Une séquence à l'image de la soirée d'anniversaire. Mais avec un petit bonus : l'avis de Julie "de Brest dans le Finistère". Oui, car dans sa version quotidienne, les Gégés qui ont réussi (ceux qui sont en plateau) débattent aussi avec les gégés anonymes. Et ce jour-là, que pense Julie de la condamnation de Bedos ? Tenez-vous bien : "Je pense qu'il est victime de l'avènement Metoo et de toute la médiatisation qu'il peut y avoir autour de toutes ces histoires d'attouchement sexuel, etc. Moi je vis dans un milieu commercial, ce genre de comportement, j'y ai affaire tous les jours, enfin très souvent, de la part de certains hommes qui se permettent ce genre de choses.
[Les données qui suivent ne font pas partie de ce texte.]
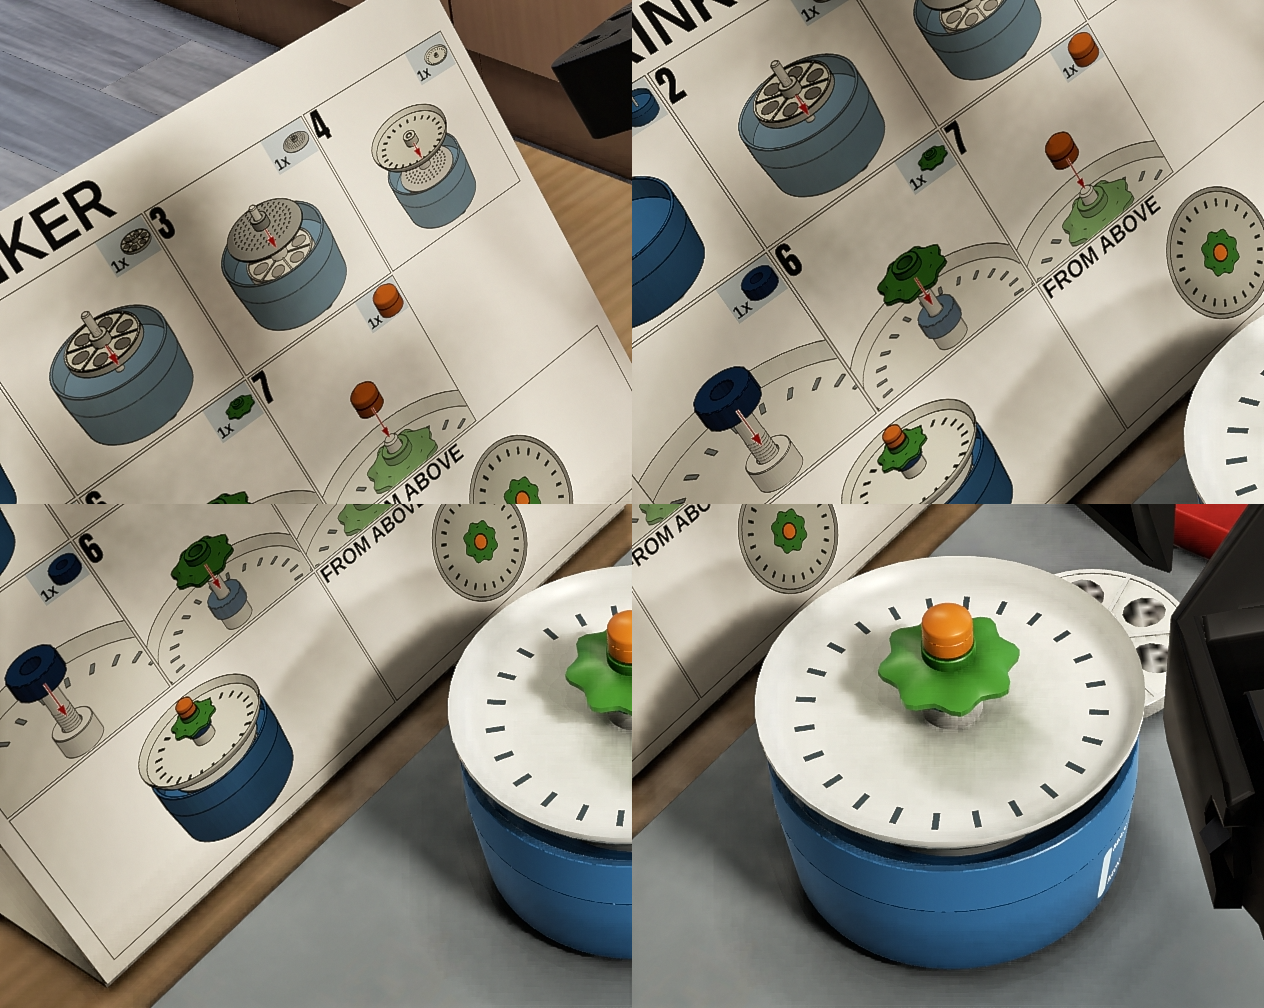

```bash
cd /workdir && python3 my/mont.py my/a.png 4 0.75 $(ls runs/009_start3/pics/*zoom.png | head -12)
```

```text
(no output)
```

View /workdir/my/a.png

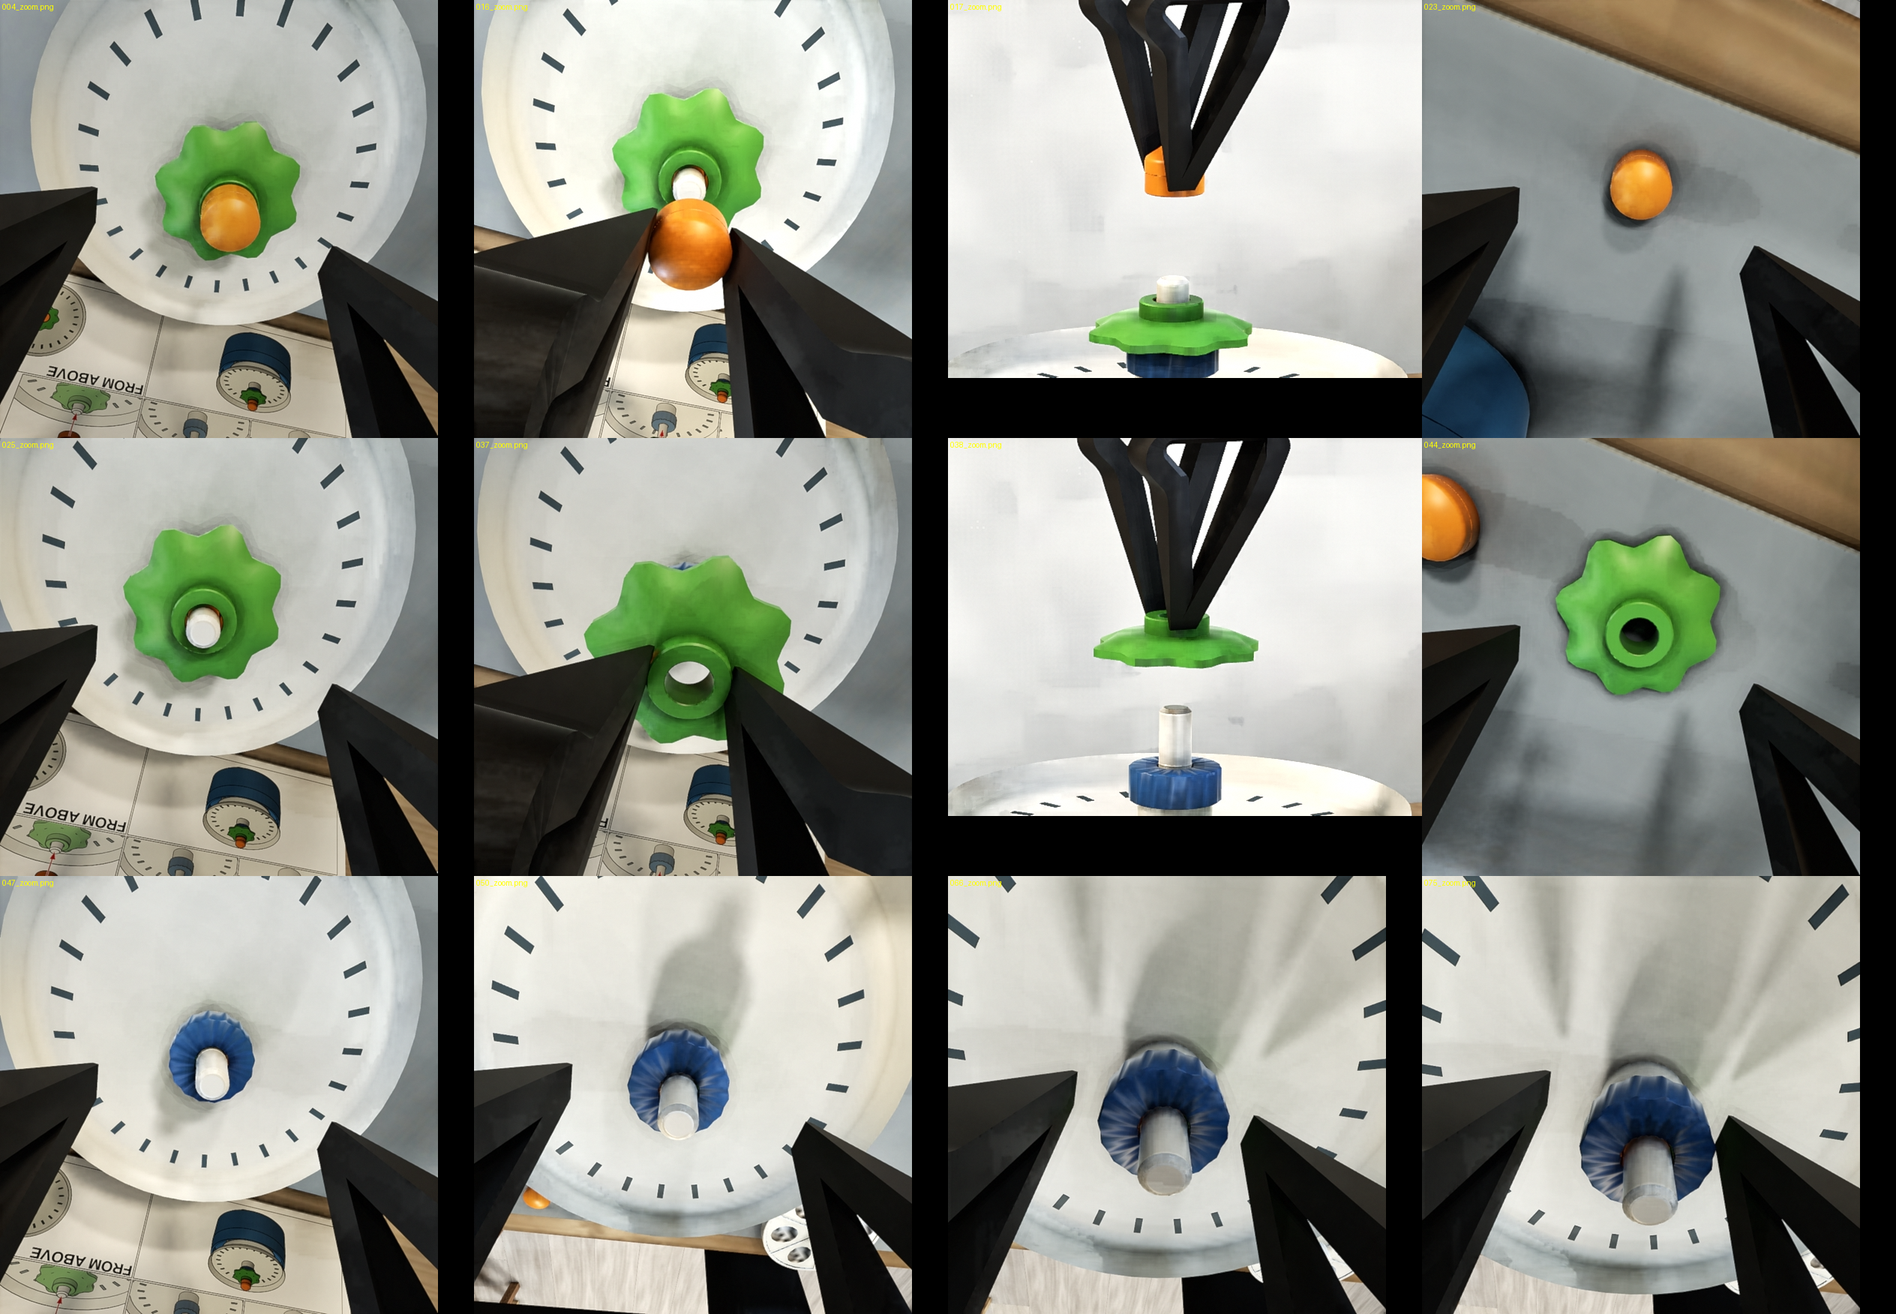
Bah, je suis une femme, je mets une baffe quand ça m'arrive. Je ne vais pas porter plainte. Je pense que les femmes en question ont été porter plainte parce que c'est Nicolas Bedos, et pas autre chose." Trop aimable pour les victimes.

Dans cette émission, les éditorialistes ont de "vrais" métiers, et les personnes au bout du fil font partie du "vrai" peuple. Et les vrais gens sur RMC aiment la bagnole et pas l'écologie punitive, râlent contre le wokisme, le féminisme. Et détestent les impôts. En pleine discussion budgétaire, les GG de RMC ont une obsession : l'augmentation des impôts. Truchot n'a pas eu de mots assez durs contre les hausses d'impôts ("On est en train de faire les poches des Français", "les élus sont addicts aux impôts", "On va emmerder les gens en les taxant"). Et ce n'est pas "Patrick du Gard" qui dira le contraire : "N'importe quel chef d'entreprise fera mieux que n'importe quel ministre". Comprendre : ne pas dépenser à tout va. 

Des réac avec un petit parfum poujadiste contre les élus et les impôts, c'est un peu ça les "GG". Et si vous voulez approfondir le sujet, en plus de la soirée en replay et de l'émission quotidienne, ils sortent un livre pour leur 20 ans.  Un "texte remarquable", selon Augustin Trapenard, l'animateur de France Télévisions qui a lui aussi tenu à leur rendre hommage 

Par chance, on n'est pas critique littéraire. Alors pour le livre, on passe notre tour.